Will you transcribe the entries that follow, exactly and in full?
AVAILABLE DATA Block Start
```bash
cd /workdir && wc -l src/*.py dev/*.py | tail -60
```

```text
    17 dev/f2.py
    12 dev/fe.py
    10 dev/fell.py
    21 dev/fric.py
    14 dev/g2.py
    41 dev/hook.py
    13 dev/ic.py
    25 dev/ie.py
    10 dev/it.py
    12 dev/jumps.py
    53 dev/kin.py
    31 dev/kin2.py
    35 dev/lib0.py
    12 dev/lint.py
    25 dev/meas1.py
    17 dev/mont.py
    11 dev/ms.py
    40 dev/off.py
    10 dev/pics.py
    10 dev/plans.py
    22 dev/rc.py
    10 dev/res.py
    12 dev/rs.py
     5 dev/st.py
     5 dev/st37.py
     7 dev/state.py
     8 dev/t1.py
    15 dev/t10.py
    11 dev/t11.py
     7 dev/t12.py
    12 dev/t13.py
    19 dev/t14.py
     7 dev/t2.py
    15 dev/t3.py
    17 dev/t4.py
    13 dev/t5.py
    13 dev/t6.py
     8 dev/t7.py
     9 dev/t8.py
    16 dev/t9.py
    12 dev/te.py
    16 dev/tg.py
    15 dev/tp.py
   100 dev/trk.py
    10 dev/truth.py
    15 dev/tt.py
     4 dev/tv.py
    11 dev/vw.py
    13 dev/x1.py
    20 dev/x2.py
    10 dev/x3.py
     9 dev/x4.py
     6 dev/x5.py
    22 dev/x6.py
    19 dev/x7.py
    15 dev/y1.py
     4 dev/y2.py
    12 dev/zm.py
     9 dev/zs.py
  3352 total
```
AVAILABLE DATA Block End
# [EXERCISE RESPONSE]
```bash
cd /workdir && wc -l src/*.py dev/*.py | tail -60
```

```text
    17 dev/f2.py
    12 dev/fe.py
    10 dev/fell.py
    21 dev/fric.py
    14 dev/g2.py
    41 dev/hook.py
    13 dev/ic.py
    25 dev/ie.py
    10 dev/it.py
    12 dev/jumps.py
    53 dev/kin.py
    31 dev/kin2.py
    35 dev/lib0.py
    12 dev/lint.py
    25 dev/meas1.py
    17 dev/mont.py
    11 dev/ms.py
    40 dev/off.py
    10 dev/pics.py
    10 dev/plans.py
    22 dev/rc.py
    10 dev/res.py
    12 dev/rs.py
     5 dev/st.py
     5 dev/st37.py
     7 dev/state.py
     8 dev/t1.py
    15 dev/t10.py
    11 dev/t11.py
     7 dev/t12.py
    12 dev/t13.py
    19 dev/t14.py
     7 dev/t2.py
    15 dev/t3.py
    17 dev/t4.py
    13 dev/t5.py
    13 dev/t6.py
     8 dev/t7.py
     9 dev/t8.py
    16 dev/t9.py
    12 dev/te.py
    16 dev/tg.py
    15 dev/tp.py
   100 dev/trk.py
    10 dev/truth.py
    15 dev/tt.py
     4 dev/tv.py
    11 dev/vw.py
    13 dev/x1.py
    20 dev/x2.py
    10 dev/x3.py
     9 dev/x4.py
     6 dev/x5.py
    22 dev/x6.py
    19 dev/x7.py
    15 dev/y1.py
     4 dev/y2.py
    12 dev/zm.py
     9 dev/zs.py
  3352 total
```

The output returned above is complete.